Prof Stephen Hawking's final research paper suggests that our Universe may be one of many similar to our own. The theory resolves a cosmic paradox of the late physicist's own making. It also points a way forward for astronomers to find evidence of the existence of parallel universes. The study was submitted to the Journal of High-Energy Physics 10 days before Prof Hawking died.

[...] A crisis arises because if there are infinite types of universes with infinite variations in their laws of physics then the theory cannot predict what kind of universe we should find ourselves in. Prof Hawking joined forces with Prof Thomas Hertog at KU Leuven in Belgium, who is funded by the European Research Council to try to resolve this paradox.

[...] Prof Hawking's final paper is the fruit of 20 years' work with Prof Hertog. It has solved the puzzle by drawing on new mathematical techniques developed to study another esoteric branch of physics called string theory. These techniques enable researchers to view physics theories in a different way. And the novel assessment of the Hartle-Hawking theory in the new paper has restored order to a hitherto chaotic multi-verse. The new Hawking-Hertog assessment indicates that there can only be universes that have the same laws of physics as our own.
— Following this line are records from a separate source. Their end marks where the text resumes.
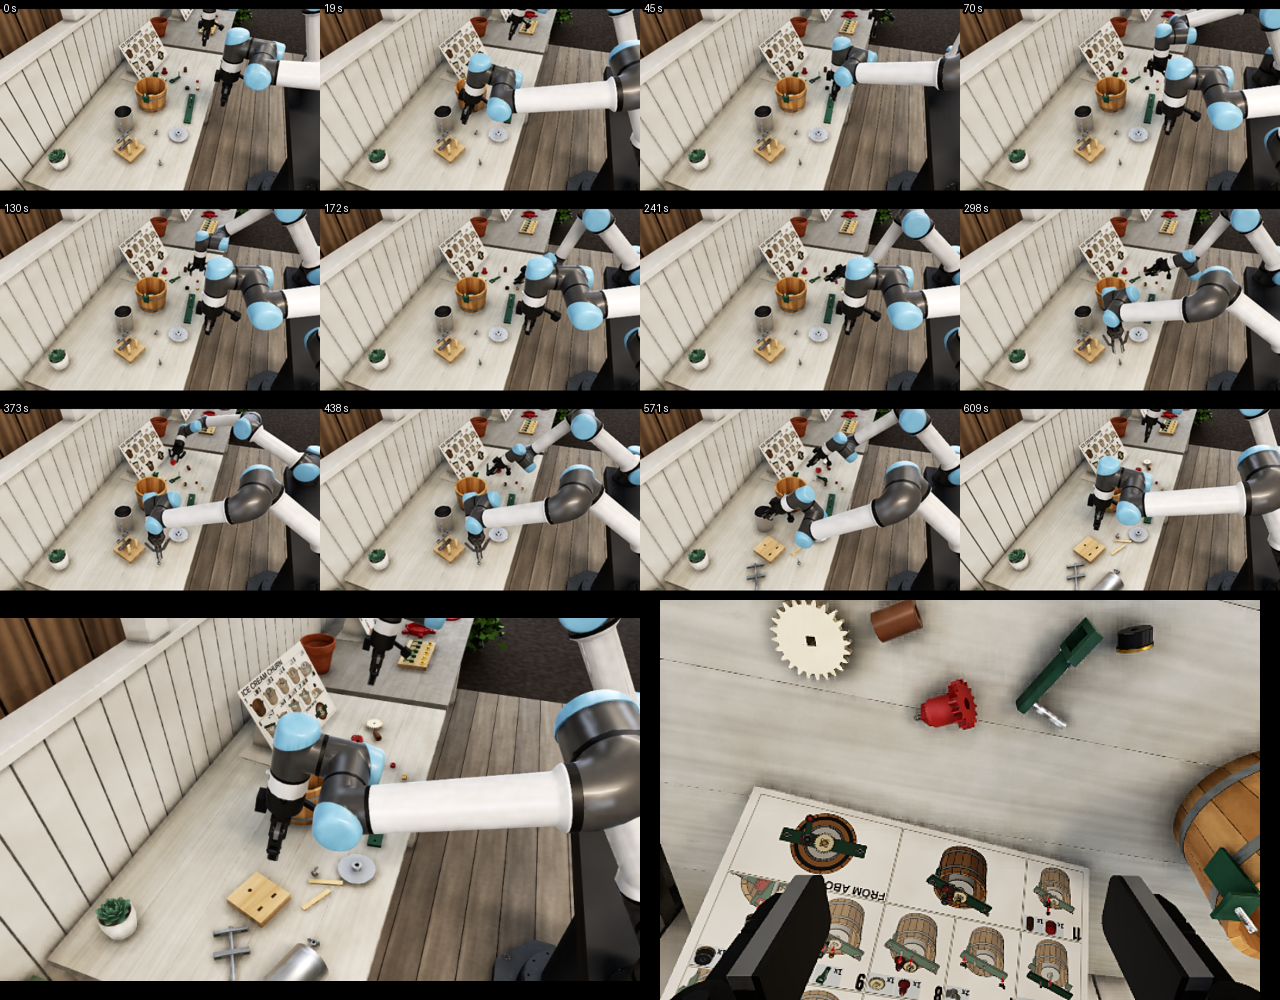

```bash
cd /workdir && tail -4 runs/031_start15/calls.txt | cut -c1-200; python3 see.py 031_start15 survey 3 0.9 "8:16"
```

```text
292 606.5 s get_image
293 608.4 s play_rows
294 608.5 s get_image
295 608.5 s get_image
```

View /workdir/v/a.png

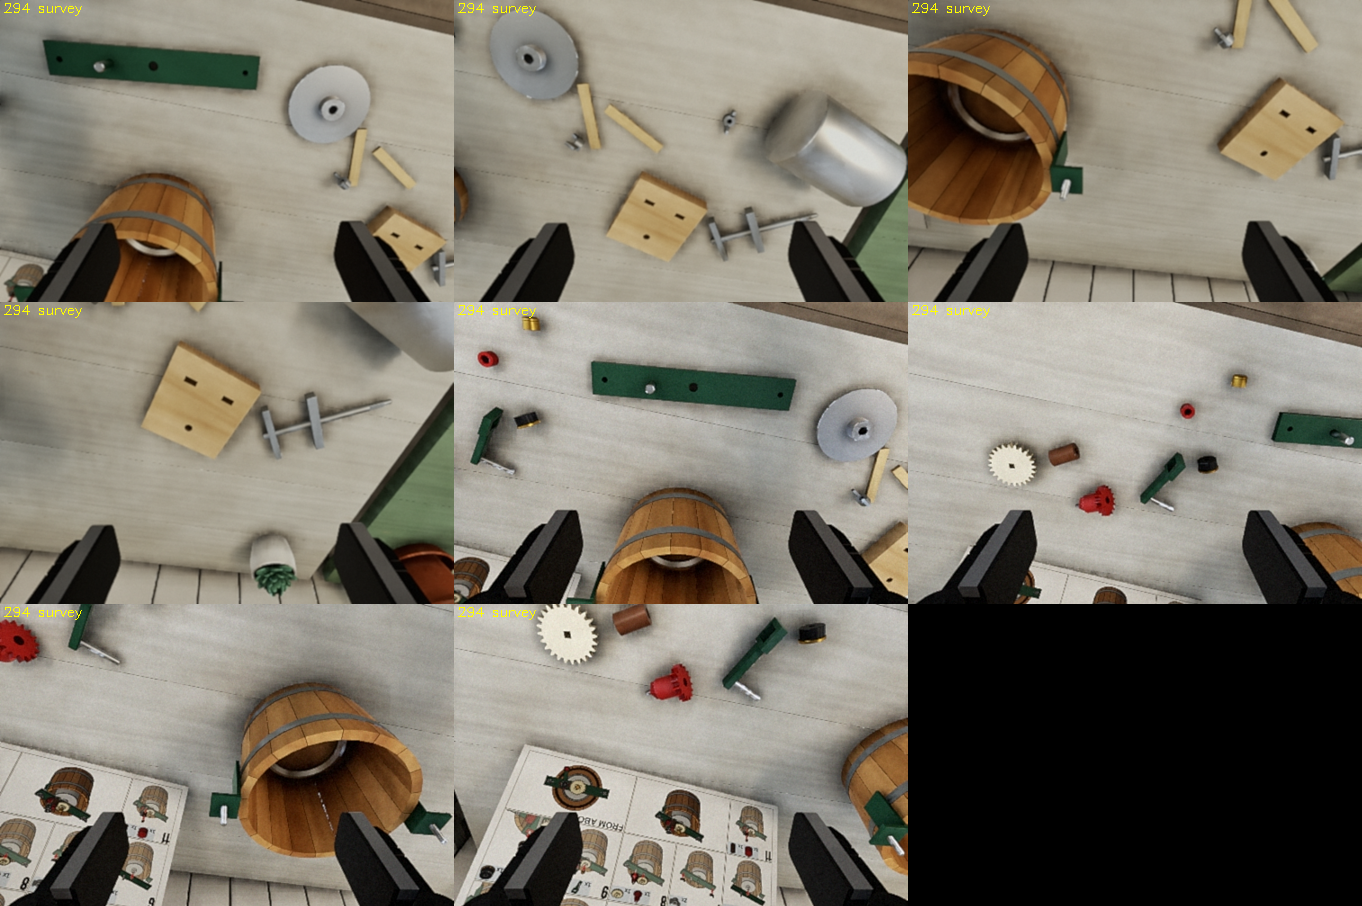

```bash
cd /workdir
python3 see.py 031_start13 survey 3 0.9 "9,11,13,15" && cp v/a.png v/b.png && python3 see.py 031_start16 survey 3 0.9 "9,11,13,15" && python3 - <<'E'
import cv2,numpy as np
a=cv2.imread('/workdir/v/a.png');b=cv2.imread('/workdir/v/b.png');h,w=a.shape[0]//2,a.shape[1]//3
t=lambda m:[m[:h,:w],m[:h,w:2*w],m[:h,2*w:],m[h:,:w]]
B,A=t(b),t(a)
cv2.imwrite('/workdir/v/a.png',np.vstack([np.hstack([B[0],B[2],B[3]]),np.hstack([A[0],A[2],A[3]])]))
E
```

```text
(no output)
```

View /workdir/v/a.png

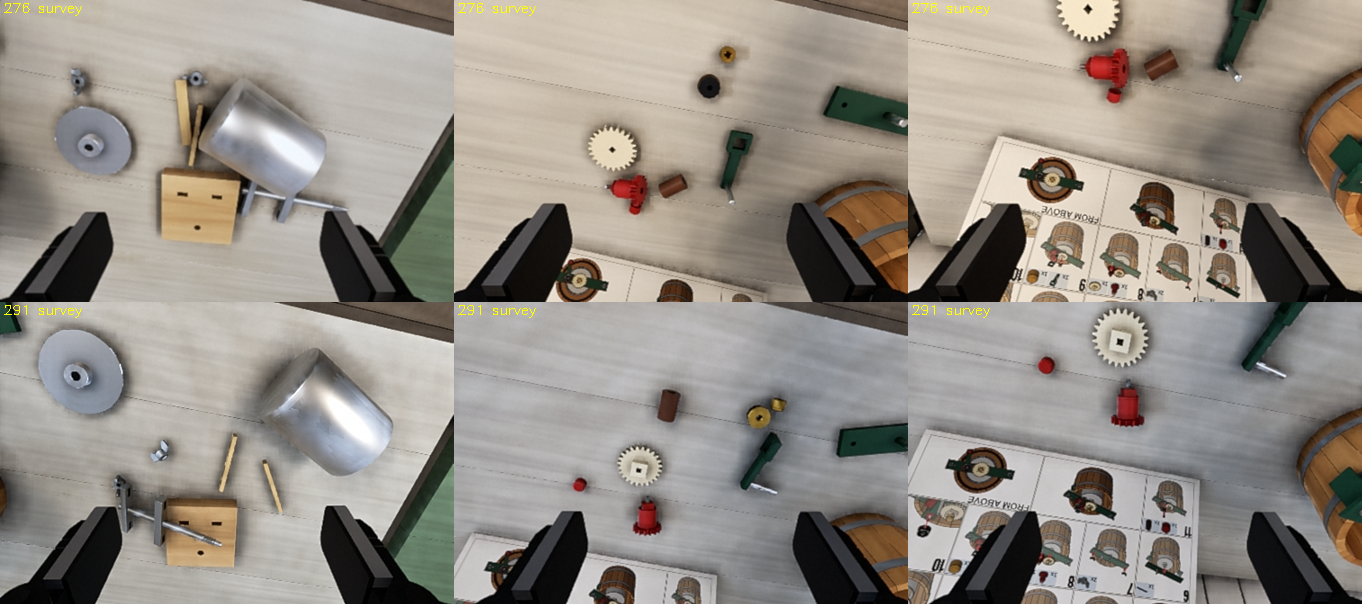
That conjecture means that our Universe is typical and so observations we make from our viewpoint will be meaningful in developing our ideas of how other universes emerged. Mind-bending as these ideas are, they will be of real help to physicists as they develop a more complete theory of how the Universe came into being, according to Prof Hertog.

http://www.bbc.com/news/science-environment-43976977

Also covered by: LiveScience, BGR Media, CNN, Discover Magazine, and Space.Com.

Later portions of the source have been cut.